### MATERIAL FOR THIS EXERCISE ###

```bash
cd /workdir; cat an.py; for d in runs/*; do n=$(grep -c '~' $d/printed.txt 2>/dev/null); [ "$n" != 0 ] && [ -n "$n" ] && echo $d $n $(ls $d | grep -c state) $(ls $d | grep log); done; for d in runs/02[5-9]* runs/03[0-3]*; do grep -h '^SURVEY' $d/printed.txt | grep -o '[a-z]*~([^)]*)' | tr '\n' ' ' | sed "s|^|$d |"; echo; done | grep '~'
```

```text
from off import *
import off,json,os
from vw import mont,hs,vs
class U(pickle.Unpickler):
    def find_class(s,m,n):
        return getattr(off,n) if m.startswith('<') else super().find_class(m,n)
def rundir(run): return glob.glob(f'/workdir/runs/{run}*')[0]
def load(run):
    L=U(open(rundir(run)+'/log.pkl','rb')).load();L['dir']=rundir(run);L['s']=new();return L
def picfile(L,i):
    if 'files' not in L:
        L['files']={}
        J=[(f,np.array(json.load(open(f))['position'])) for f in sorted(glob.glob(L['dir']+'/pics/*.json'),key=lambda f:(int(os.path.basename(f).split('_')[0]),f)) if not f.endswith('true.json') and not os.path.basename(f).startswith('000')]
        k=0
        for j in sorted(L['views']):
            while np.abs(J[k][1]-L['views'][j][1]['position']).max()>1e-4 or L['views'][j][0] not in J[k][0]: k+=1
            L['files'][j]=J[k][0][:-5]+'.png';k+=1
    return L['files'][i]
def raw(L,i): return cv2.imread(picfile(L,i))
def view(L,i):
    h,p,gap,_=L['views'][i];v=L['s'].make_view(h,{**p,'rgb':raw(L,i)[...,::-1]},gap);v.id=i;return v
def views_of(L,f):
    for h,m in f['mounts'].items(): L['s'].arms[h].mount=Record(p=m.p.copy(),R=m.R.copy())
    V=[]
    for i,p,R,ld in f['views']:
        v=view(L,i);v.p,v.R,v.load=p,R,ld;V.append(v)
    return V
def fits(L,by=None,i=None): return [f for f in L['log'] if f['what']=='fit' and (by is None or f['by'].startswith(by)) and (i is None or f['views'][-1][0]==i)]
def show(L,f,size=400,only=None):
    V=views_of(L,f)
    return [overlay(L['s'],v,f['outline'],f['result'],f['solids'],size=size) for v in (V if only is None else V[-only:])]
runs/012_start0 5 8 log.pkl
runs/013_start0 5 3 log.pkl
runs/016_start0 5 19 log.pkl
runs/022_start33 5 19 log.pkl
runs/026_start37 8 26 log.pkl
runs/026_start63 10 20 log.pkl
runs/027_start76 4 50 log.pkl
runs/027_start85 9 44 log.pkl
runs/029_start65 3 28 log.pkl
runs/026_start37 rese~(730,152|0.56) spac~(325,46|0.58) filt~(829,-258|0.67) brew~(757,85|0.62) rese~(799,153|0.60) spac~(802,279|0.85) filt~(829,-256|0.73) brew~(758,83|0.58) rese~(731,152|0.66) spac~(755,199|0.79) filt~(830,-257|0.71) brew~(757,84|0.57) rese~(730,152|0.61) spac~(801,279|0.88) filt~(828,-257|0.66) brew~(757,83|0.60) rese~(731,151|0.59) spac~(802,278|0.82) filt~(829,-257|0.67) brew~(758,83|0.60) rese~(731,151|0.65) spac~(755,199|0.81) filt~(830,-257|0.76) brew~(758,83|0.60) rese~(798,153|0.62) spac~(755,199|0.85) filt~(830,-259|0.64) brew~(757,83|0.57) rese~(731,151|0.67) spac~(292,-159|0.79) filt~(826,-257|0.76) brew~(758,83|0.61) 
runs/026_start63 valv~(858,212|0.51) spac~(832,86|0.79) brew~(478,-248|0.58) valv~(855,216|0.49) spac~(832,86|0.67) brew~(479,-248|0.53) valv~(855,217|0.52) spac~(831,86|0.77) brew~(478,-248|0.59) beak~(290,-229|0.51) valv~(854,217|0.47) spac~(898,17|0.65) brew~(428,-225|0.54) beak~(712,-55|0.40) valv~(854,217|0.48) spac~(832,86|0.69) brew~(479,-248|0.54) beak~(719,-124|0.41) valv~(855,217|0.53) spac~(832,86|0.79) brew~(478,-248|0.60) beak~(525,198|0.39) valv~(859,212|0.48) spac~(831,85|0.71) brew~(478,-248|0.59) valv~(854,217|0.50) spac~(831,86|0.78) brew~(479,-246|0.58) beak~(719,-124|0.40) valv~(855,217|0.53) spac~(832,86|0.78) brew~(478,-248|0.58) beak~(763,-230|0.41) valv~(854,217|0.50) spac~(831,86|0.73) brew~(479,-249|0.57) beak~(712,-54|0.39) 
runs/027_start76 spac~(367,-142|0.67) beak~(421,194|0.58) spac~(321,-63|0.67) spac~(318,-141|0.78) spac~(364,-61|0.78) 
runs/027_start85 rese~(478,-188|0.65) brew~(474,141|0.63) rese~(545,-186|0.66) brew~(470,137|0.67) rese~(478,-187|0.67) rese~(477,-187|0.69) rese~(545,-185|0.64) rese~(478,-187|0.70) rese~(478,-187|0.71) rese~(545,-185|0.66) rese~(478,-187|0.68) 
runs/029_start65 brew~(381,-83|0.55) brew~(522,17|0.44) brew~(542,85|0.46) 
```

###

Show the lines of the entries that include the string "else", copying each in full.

        return getattr(off,n) if m.startswith('<') else super().find_class(m,n)
    return [overlay(L['s'],v,f['outline'],f['result'],f['solids'],size=size) for v in (V if only is None else V[-only:])]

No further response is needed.